Это значило, что отныне ему не грозило официальное расследование и он снова мог разгуливать по кораблю и превращать жизнь людей в мучение. По мнению старшего офицера, «плавание в хорошую погоду», в котором мы сейчас участвовали, крайне разрушительно сказывалось на дисциплине на борту военного корабля, люди мало работали и разлагались от безделья.

Так что во время вахты и даже во время отдыха в дневные часы мы были постоянно заняты теми или иными задачами, необходимыми и не очень. И чем более изматывающей и бесполезной была работа, тем больше она, казалось, нравилась Микуличу. Матросы щипали паклю, стоя на палубе четыре часа под палящим тропическим солнцем на приличном расстоянии друг от друга, чтобы не разрушать монотонность процесса разговорами. Во время учебных стрельб матросы вставали в круг и передавали снаряды друг другу по кругу часами. Шлифовали якоря стеклянной пылью и старой парусиной. Да просто ставили матросов на полубаке — «следить за китами».

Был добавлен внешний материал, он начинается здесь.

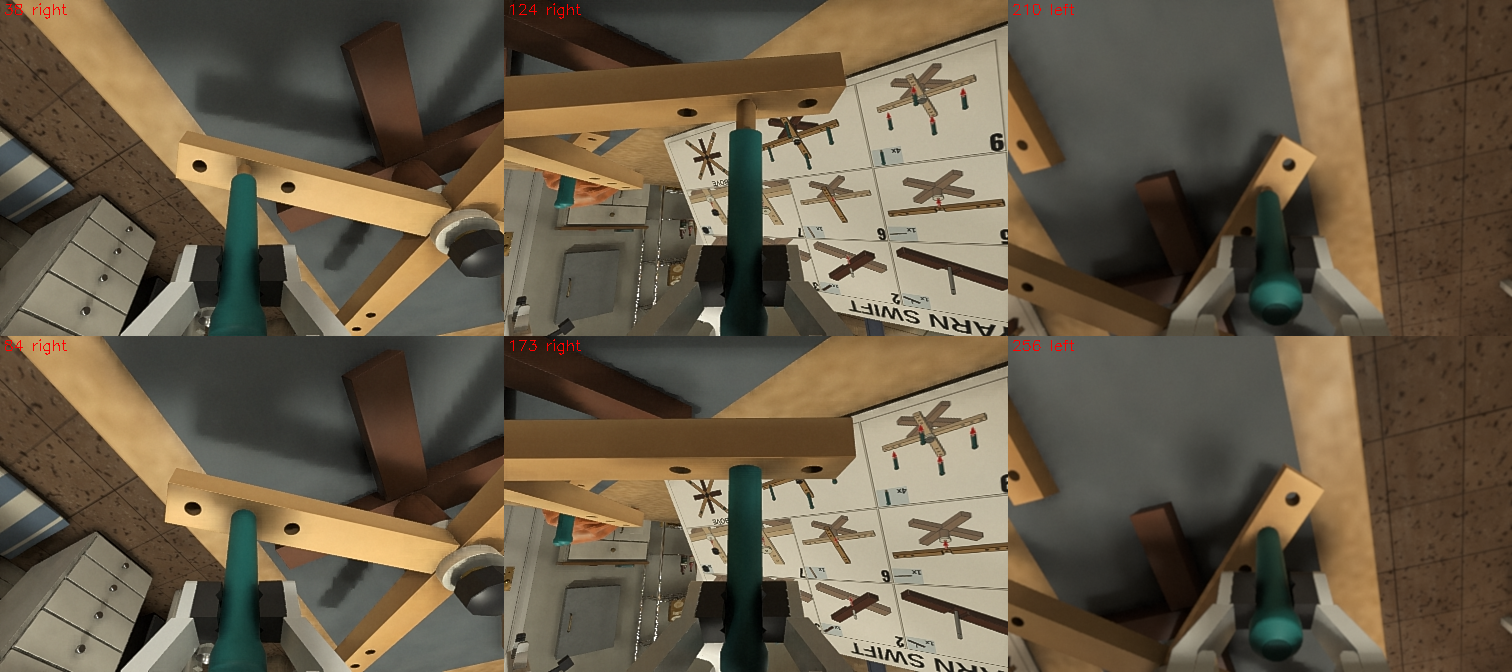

Вокруг старшего офицера разрастался тихий, но от этого не менее сильный дух мятежа. Иногда Микулич развеивал скуку, пытаясь спровоцировать превращение негодования в открытый мятеж, издевался над матросом, пока тот не начнет сопротивляться, затем избивал его до потери сознания и заставлял подать жалобу капитану. Матросы же боялись подавать жалобу, опасаясь трибунала за нападение на офицера.

Но пока возмущение бурлило под поверхностью. Будучи несомненно прекрасным моряком, Микулич удивительно плохо разбирался в человеческой натуре и, похоже, искренне верил, что добился послушания от нижней палубы. Время показало, как ужасно он ошибался.

Напряжение на борту росло. В то время долгие морские путешествия под парусами имели тенденцию вырабатывать состояние меланхолического безумия, которое французы в Сахаре называют «le cafard». Тесные помещения, ежедневная рутина — вышел на вахту, вернулся с вахты, одинаковые лица вокруг — мы уже слишком долго слушали одни и те же повторяющиеся истории из жизни одних и тех же людей, всё это вместе делало людей угрюмыми и раздражительными.

Но самое главное в этом бесконечном тихоокеанском походе — это несменяемая пластинка океана под безжалостно палящим солнцем; ночи, отличающиеся только фазами луны; ощущение, что океан был таким же в последние пятисот миллионов лет и будет точно таким и в следующие пятьсот миллионов лет, а мы — ничто, микробы, плывущие на пылинке по его бескрайней поверхности.

Одинаковые дни тянулись один за другим, и мы начали страдать от странных фантазий — казалось, что время остановилось, а старания нарезать его на понятные отрезки средствами хронометра, песочных часов и рынды — не что иное, как ничтожная попытка удержать бесконечный, обволакивающий простор вечности, попытка зажечь спичку на дне угольной шахты. Казалось, что мы по сути не двигаемся, несмотря на все попытки, что в центре этой синей необъятности корабль стал геометрически определенной точкой, имеющей позицию, но не имеющей содержания.

Беседы в кают-компании младших офицеров приобрели тревожный философский оттенок, ревностные диспуты по вопросам типа — может ли быть время иллюзией? Есть ли на свете человек, не знающий вообще ничего?

Это странное настроение захватило капитана гораздо больше, чем других офицеров. По правде сказать, он не стремился к этой должности. Корветтенкапитан граф Фештетич совершенно неожиданно получил продвижение в Пернамбуку и мог вполне определенно ожидать, что капитаном ему быть только до тех пор, пока из Военного министерства не пришлют замену.

Но этого не случилось, и добродушный, деликатный, безукоризненно правильный офицер очевидно не сумел вписаться в новую должность за последующие месяцы.

Возможно, жизнь требовала от него слишком многого, ведь если стереотипы про службу на борту парусников правдивы, их капитан, как правило, должен быть суровым, грубым, громогласным, упрямым человеком, наделенным непробиваемой самоуверенностью и непоколебимой верой в собственную правоту.